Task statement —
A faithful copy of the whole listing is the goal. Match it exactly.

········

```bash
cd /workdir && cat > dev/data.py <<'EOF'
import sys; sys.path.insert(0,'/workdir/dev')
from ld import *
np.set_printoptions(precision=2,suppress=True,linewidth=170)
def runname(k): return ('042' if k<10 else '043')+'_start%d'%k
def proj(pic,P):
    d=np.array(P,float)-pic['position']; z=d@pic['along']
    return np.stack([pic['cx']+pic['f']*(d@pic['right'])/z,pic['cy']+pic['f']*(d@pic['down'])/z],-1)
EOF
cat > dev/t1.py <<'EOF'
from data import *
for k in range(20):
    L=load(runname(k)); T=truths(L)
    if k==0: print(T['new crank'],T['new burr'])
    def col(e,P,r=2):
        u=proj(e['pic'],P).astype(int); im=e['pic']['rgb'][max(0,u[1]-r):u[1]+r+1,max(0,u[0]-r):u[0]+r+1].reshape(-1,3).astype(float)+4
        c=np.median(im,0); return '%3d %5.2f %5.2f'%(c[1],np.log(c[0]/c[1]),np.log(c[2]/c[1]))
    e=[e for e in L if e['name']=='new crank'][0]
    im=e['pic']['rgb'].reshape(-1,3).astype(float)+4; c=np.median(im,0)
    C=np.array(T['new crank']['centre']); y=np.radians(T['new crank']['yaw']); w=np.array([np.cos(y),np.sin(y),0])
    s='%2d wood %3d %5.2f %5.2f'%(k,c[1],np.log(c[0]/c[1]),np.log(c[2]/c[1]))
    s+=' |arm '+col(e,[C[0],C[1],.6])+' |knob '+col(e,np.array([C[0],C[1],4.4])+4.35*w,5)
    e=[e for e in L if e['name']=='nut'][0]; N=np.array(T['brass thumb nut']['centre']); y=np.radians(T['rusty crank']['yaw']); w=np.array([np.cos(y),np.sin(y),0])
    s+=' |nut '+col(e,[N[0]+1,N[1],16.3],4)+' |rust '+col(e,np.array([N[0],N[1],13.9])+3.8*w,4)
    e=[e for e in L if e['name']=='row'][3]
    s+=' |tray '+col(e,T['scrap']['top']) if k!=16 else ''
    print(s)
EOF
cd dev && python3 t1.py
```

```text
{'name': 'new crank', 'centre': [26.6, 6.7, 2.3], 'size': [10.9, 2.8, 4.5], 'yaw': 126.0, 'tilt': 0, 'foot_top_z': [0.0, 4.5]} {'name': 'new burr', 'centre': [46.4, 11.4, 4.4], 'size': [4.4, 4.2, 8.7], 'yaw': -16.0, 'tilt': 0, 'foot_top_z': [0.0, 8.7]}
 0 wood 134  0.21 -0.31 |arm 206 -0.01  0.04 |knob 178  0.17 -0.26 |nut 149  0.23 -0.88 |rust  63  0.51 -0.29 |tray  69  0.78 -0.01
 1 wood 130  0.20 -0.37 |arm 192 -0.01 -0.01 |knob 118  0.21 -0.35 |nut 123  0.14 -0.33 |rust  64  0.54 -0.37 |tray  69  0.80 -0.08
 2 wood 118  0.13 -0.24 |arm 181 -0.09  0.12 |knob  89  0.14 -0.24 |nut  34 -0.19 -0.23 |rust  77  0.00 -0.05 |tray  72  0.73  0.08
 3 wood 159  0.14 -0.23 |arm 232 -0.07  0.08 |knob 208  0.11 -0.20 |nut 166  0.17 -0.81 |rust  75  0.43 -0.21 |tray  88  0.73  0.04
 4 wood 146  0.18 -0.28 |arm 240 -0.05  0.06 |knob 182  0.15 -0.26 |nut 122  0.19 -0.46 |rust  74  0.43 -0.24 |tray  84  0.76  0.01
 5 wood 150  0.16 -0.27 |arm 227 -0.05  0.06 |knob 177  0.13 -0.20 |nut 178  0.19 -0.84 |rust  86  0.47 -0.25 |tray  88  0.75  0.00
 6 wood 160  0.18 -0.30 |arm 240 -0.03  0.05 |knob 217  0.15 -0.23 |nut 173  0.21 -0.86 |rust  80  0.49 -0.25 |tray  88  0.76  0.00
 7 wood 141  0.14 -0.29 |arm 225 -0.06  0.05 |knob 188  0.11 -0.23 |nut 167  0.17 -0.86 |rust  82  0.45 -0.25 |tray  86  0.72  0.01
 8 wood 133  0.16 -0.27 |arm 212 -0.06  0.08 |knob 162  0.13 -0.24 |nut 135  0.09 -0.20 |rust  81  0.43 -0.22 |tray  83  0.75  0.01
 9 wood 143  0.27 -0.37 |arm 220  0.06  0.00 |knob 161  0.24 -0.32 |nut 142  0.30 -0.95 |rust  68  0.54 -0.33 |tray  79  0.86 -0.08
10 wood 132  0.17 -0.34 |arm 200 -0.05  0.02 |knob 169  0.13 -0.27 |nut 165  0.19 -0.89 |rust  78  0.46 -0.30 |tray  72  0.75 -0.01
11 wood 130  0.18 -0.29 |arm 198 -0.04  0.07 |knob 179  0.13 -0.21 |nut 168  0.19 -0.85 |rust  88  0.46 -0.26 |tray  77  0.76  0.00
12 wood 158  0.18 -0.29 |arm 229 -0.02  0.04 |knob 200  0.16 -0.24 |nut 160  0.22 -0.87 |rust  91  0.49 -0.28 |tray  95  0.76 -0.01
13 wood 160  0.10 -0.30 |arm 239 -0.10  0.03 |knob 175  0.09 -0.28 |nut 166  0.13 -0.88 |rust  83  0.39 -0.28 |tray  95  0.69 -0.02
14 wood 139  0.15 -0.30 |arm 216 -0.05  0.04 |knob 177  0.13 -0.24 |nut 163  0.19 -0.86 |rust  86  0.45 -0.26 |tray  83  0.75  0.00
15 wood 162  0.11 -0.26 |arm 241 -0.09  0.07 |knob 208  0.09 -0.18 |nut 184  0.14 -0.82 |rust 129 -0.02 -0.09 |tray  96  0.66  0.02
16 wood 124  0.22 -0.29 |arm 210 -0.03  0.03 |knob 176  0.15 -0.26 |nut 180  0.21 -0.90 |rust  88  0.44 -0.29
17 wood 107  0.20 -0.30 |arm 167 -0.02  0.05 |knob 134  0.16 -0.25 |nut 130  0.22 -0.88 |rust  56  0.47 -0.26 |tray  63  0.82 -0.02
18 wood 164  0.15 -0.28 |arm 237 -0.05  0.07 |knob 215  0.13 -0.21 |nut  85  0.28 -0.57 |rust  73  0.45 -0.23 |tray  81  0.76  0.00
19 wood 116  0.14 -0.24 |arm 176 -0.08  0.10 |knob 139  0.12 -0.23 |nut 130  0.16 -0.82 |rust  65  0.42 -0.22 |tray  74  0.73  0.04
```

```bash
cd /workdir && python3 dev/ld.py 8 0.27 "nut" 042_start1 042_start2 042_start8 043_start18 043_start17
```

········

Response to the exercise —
```bash
cd /workdir && cat > dev/data.py <<'EOF'
import sys; sys.path.insert(0,'/workdir/dev')
from ld import *
np.set_printoptions(precision=2,suppress=True,linewidth=170)
def runname(k): return ('042' if k<10 else '043')+'_start%d'%k
def proj(pic,P):
    d=np.array(P,float)-pic['position']; z=d@pic['along']
    return np.stack([pic['cx']+pic['f']*(d@pic['right'])/z,pic['cy']+pic['f']*(d@pic['down'])/z],-1)
EOF
cat > dev/t1.py <<'EOF'
from data import *
for k in range(20):
    L=load(runname(k)); T=truths(L)
    if k==0: print(T['new crank'],T['new burr'])
    def col(e,P,r=2):
        u=proj(e['pic'],P).astype(int); im=e['pic']['rgb'][max(0,u[1]-r):u[1]+r+1,max(0,u[0]-r):u[0]+r+1].reshape(-1,3).astype(float)+4
        c=np.median(im,0); return '%3d %5.2f %5.2f'%(c[1],np.log(c[0]/c[1]),np.log(c[2]/c[1]))
    e=[e for e in L if e['name']=='new crank'][0]
    im=e['pic']['rgb'].reshape(-1,3).astype(float)+4; c=np.median(im,0)
    C=np.array(T['new crank']['centre']); y=np.radians(T['new crank']['yaw']); w=np.array([np.cos(y),np.sin(y),0])
    s='%2d wood %3d %5.2f %5.2f'%(k,c[1],np.log(c[0]/c[1]),np.log(c[2]/c[1]))
    s+=' |arm '+col(e,[C[0],C[1],.6])+' |knob '+col(e,np.array([C[0],C[1],4.4])+4.35*w,5)
    e=[e for e in L if e['name']=='nut'][0]; N=np.array(T['brass thumb nut']['centre']); y=np.radians(T['rusty crank']['yaw']); w=np.array([np.cos(y),np.sin(y),0])
    s+=' |nut '+col(e,[N[0]+1,N[1],16.3],4)+' |rust '+col(e,np.array([N[0],N[1],13.9])+3.8*w,4)
    e=[e for e in L if e['name']=='row'][3]
    s+=' |tray '+col(e,T['scrap']['top']) if k!=16 else ''
    print(s)
EOF
cd dev && python3 t1.py
```

```text
{'name': 'new crank', 'centre': [26.6, 6.7, 2.3], 'size': [10.9, 2.8, 4.5], 'yaw': 126.0, 'tilt': 0, 'foot_top_z': [0.0, 4.5]} {'name': 'new burr', 'centre': [46.4, 11.4, 4.4], 'size': [4.4, 4.2, 8.7], 'yaw': -16.0, 'tilt': 0, 'foot_top_z': [0.0, 8.7]}
 0 wood 134  0.21 -0.31 |arm 206 -0.01  0.04 |knob 178  0.17 -0.26 |nut 149  0.23 -0.88 |rust  63  0.51 -0.29 |tray  69  0.78 -0.01
 1 wood 130  0.20 -0.37 |arm 192 -0.01 -0.01 |knob 118  0.21 -0.35 |nut 123  0.14 -0.33 |rust  64  0.54 -0.37 |tray  69  0.80 -0.08
 2 wood 118  0.13 -0.24 |arm 181 -0.09  0.12 |knob  89  0.14 -0.24 |nut  34 -0.19 -0.23 |rust  77  0.00 -0.05 |tray  72  0.73  0.08
 3 wood 159  0.14 -0.23 |arm 232 -0.07  0.08 |knob 208  0.11 -0.20 |nut 166  0.17 -0.81 |rust  75  0.43 -0.21 |tray  88  0.73  0.04
 4 wood 146  0.18 -0.28 |arm 240 -0.05  0.06 |knob 182  0.15 -0.26 |nut 122  0.19 -0.46 |rust  74  0.43 -0.24 |tray  84  0.76  0.01
 5 wood 150  0.16 -0.27 |arm 227 -0.05  0.06 |knob 177  0.13 -0.20 |nut 178  0.19 -0.84 |rust  86  0.47 -0.25 |tray  88  0.75  0.00
 6 wood 160  0.18 -0.30 |arm 240 -0.03  0.05 |knob 217  0.15 -0.23 |nut 173  0.21 -0.86 |rust  80  0.49 -0.25 |tray  88  0.76  0.00
 7 wood 141  0.14 -0.29 |arm 225 -0.06  0.05 |knob 188  0.11 -0.23 |nut 167  0.17 -0.86 |rust  82  0.45 -0.25 |tray  86  0.72  0.01
 8 wood 133  0.16 -0.27 |arm 212 -0.06  0.08 |knob 162  0.13 -0.24 |nut 135  0.09 -0.20 |rust  81  0.43 -0.22 |tray  83  0.75  0.01
 9 wood 143  0.27 -0.37 |arm 220  0.06  0.00 |knob 161  0.24 -0.32 |nut 142  0.30 -0.95 |rust  68  0.54 -0.33 |tray  79  0.86 -0.08
10 wood 132  0.17 -0.34 |arm 200 -0.05  0.02 |knob 169  0.13 -0.27 |nut 165  0.19 -0.89 |rust  78  0.46 -0.30 |tray  72  0.75 -0.01
11 wood 130  0.18 -0.29 |arm 198 -0.04  0.07 |knob 179  0.13 -0.21 |nut 168  0.19 -0.85 |rust  88  0.46 -0.26 |tray  77  0.76  0.00
12 wood 158  0.18 -0.29 |arm 229 -0.02  0.04 |knob 200  0.16 -0.24 |nut 160  0.22 -0.87 |rust  91  0.49 -0.28 |tray  95  0.76 -0.01
13 wood 160  0.10 -0.30 |arm 239 -0.10  0.03 |knob 175  0.09 -0.28 |nut 166  0.13 -0.88 |rust  83  0.39 -0.28 |tray  95  0.69 -0.02
14 wood 139  0.15 -0.30 |arm 216 -0.05  0.04 |knob 177  0.13 -0.24 |nut 163  0.19 -0.86 |rust  86  0.45 -0.26 |tray  83  0.75  0.00
15 wood 162  0.11 -0.26 |arm 241 -0.09  0.07 |knob 208  0.09 -0.18 |nut 184  0.14 -0.82 |rust 129 -0.02 -0.09 |tray  96  0.66  0.02
16 wood 124  0.22 -0.29 |arm 210 -0.03  0.03 |knob 176  0.15 -0.26 |nut 180  0.21 -0.90 |rust  88  0.44 -0.29
17 wood 107  0.20 -0.30 |arm 167 -0.02  0.05 |knob 134  0.16 -0.25 |nut 130  0.22 -0.88 |rust  56  0.47 -0.26 |tray  63  0.82 -0.02
18 wood 164  0.15 -0.28 |arm 237 -0.05  0.07 |knob 215  0.13 -0.21 |nut  85  0.28 -0.57 |rust  73  0.45 -0.23 |tray  81  0.76  0.00
19 wood 116  0.14 -0.24 |arm 176 -0.08  0.10 |knob 139  0.12 -0.23 |nut 130  0.16 -0.82 |rust  65  0.42 -0.22 |tray  74  0.73  0.04
```

```bash
cd /workdir && python3 dev/ld.py 8 0.27 "nut" 042_start1 042_start2 042_start8 043_start18 043_start17
```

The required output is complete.